Is there a smarter way to integrate? My textbook uses the following technique to integrate. Let us take the following as an example,  evaluate the integral of:
$$f(x) = 6x(x^2 + 1)^5$$
Notice that $[x^2+1]' = 2x$, so $6x\space dx = 3 \space d (x^2+1)$
$$6x(x^2+1)^5 \space dx = \dfrac{6}{2} (x^2+1)^5 \space d(x^2+1) = 3u^5 \space du = d \dfrac{1}{2} u^6 = d \dfrac{1}{2} (x^2+1)^6$$
So $$F(x) = \dfrac{1}{2} (x^2 +1)^6 + c$$
This method seems very confusing (what is the meaning of the $d$ for example?) and besides, it seems like it would work only in textbook-cases. Is there a 'better' way of integrating these types of basic functions?
p.s. - I looked in my textbook for reference, but the toughest types of functions we have to evaluate are the integrals of for example $h(x) = \dfrac{2x-3}{x^2+6x+10}$ and $k(x) = \dfrac{\arcsin^2(x)}{\sqrt{1-x^2}}$. So the method wouldn't of course have to work for integrals tougher than these types. 
 A: First of all, the following boils down to exactly the same as your textbook does, but it might make more sense to you. Make the substitution $u = x^2 +1$. Then $du= 2xdx$. Hence $\int 6x(x^2+1)^5dx=\int 3 u^5du$. Now integrate and substitute back for $u$.

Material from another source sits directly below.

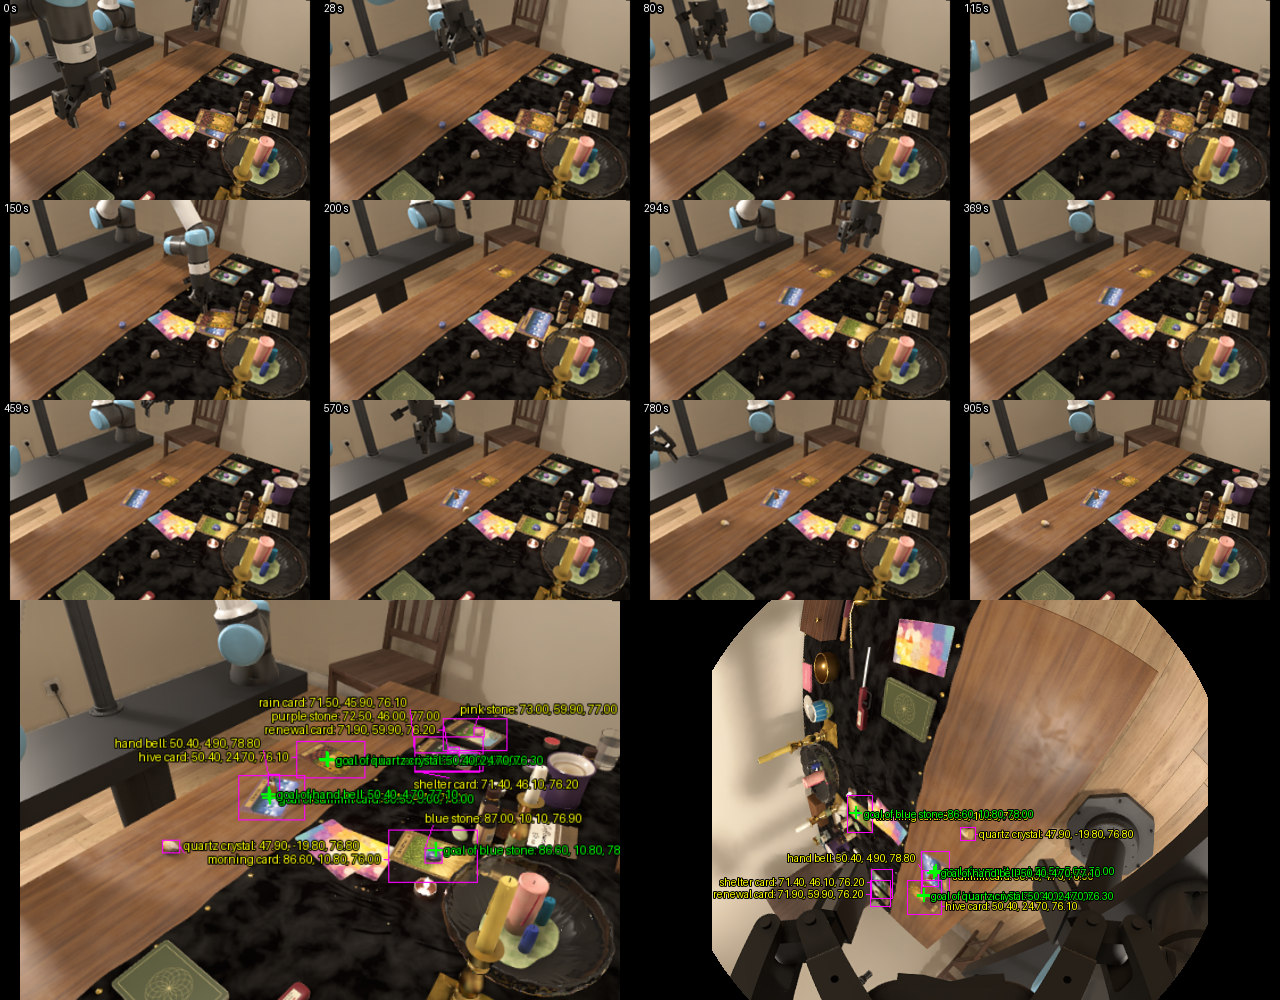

Notice that it was a very plausible idea to make this substitution because we see the the integral involves a product of a certain function ($u$) multiplied by the derivative of this function ($du$).
A: Precise meanings of these statements are not usually explained in calculus classes from what I've seen.
It makes more sense when you learn some differential geometry: the $d$ is just the exterior derivative of a differential ($0$-)form.
More directly, it can be seen as just a shorthand notation for integration by substitution, which usually is explained in calculus classes. And frequently, it is the most convenient way of explicit integration (well, at least for things you're supposed to integrate during calculus courses, anyway).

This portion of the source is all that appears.